O primeiro a gente nunca esquece... Primeiro encontro com meu “orientador” daqui de Berkeley, o famoso especialista em Law and Economics, autor do livro-texto que uso com meus alunos há 5 anos. Cheguei mais cedo ao office-hour e já havia uma moça esperando. Ele chegou logo depois, a moça – super simpática – falou para eu ir primeiro porque a reunião dela iria demorar. O Prof. Cooter cumprimentou-me, abriu a sala fazendo uma cara de “quem é essa?”, convidou-me para sentar, fez o mesmo e... colocou os pés em cima de sua mesa!!! Surpreendi-me ao ver um professor de 65 anos de idade fazendo isso! Fui recuperando-me do enorme choque aos poucos e lembrei-me de que sim, a informalidade, o comportamento despojado não significa desrespeito. Aliás, eu já tinha visto meu orientador de mestrado – mais velho que o Prof. Cooter – fazer o mesmo em sua sala. Nós brasileiros esquecemos muitas vezes de jogar fora a necessidade de poses, formalidades e hierarquia. Eu particularmente tenho uma dificuldade maior ainda com relação a isso, talvez por causa da minha herança chinesa.

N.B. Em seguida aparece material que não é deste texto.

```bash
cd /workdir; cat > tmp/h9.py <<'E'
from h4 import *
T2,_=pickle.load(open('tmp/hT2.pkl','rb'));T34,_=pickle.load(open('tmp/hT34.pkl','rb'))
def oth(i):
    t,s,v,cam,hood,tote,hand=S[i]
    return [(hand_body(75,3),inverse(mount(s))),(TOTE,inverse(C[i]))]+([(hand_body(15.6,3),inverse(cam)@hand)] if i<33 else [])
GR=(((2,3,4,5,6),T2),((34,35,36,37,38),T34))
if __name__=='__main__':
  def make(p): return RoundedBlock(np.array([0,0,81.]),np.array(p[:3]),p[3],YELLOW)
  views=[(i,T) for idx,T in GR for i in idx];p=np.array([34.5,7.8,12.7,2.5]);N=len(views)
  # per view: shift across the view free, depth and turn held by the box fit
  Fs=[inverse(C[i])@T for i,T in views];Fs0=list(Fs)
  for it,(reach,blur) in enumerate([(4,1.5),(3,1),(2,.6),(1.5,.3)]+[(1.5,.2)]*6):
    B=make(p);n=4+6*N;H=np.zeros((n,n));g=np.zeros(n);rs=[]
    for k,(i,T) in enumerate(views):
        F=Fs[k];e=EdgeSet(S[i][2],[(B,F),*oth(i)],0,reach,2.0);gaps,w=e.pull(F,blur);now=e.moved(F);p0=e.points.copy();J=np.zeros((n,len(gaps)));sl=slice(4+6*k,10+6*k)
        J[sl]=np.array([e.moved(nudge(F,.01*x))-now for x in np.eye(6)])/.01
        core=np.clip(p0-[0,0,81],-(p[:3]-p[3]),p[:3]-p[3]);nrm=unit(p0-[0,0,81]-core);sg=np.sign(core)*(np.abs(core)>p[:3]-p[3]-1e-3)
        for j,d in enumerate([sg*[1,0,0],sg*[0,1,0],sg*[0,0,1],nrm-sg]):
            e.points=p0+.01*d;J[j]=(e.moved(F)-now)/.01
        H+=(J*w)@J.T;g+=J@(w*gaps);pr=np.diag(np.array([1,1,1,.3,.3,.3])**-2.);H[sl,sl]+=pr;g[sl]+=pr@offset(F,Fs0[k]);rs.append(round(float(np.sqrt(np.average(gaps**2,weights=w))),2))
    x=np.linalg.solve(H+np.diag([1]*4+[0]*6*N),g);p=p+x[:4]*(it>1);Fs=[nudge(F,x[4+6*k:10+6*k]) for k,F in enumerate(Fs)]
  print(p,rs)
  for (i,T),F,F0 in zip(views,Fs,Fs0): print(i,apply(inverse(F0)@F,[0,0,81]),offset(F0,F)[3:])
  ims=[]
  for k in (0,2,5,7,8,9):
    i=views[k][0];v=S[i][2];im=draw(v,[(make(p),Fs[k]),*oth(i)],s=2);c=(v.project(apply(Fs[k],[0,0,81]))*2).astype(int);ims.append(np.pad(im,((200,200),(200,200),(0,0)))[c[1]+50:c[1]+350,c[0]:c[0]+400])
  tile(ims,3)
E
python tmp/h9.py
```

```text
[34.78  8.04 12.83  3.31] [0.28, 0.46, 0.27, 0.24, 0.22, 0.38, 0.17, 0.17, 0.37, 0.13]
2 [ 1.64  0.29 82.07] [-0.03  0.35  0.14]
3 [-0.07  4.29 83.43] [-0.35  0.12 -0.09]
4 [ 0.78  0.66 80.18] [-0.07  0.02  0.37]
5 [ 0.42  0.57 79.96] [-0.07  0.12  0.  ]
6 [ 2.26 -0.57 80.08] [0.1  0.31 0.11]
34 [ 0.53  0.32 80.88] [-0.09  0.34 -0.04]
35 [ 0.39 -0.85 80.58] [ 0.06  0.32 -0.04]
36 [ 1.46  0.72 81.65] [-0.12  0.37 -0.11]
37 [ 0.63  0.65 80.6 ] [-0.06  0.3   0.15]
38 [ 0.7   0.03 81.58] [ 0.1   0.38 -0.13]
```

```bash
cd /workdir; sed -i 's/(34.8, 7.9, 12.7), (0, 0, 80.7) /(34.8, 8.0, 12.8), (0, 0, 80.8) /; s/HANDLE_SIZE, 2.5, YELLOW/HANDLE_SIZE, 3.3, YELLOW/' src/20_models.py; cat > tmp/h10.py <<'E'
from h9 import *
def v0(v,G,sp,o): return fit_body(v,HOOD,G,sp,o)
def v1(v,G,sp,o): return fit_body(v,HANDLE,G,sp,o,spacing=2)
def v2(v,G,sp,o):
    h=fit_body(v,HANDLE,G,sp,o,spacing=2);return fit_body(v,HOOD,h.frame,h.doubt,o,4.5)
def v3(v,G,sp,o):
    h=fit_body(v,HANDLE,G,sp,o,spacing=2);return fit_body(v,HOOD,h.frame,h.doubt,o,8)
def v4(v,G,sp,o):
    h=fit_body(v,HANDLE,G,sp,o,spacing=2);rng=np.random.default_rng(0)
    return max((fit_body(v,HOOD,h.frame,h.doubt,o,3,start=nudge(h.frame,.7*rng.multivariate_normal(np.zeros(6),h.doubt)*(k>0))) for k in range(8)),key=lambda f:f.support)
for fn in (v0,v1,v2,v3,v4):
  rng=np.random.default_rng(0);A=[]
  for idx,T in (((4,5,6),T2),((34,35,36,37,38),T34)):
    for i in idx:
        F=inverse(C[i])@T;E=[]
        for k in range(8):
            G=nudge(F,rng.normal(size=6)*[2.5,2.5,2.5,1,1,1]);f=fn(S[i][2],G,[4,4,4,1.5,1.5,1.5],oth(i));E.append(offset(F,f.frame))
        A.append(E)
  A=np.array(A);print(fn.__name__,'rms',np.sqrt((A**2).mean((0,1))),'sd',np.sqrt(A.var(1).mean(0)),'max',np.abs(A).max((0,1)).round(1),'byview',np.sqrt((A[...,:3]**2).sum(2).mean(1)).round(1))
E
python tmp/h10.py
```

Quem chega a qualquer universidade americana, logo se sentirá um verdadeiro cidadão do mundo. Fazendo uma retrospectiva dos 4 anos, 2 mestrados e muuuuuuitas aulas que tive em Madison, posso lembrar meus professores das seguintes nacionalidades: americana (claro), inglesa, francesa, neozelandesa/australiana, chinesa, japonesa, coreana, argentina, canadense e indiana (acho que não esqueci ninguém...) Aprender inglês aqui não é somente aprender inglês americano. Você ainda leva de graça, no pacote, o aprendizado de inglês com sotaque chinês, inglês com sotaque indiano, inglês com sotaque castelhano... Depois de algum tempo você passa para o segundo estágio e se torna habilitado(a) a fazer imitações dos diversos tipos (nada mais engraçado do que uma brasileira com cara de chinesa imitando um indiano falando inglês...). Se prestar atenção pelos corredores, nos seminários, será possível identificar (e aprender) mais outros: brasileiros, alemães, ucranianos, italianos, gregos, suecos... Quando será que as universidades de nossa amada Pátria conseguirão atrair 10%, 5% das melhores mentes de todo o mundo que ainda vem para cá aos montes? E caramba, que inveja!

PS: O segundo encontro com o Prof. Cooter foi sem sustos. Ele até me convidou para tomar um chá!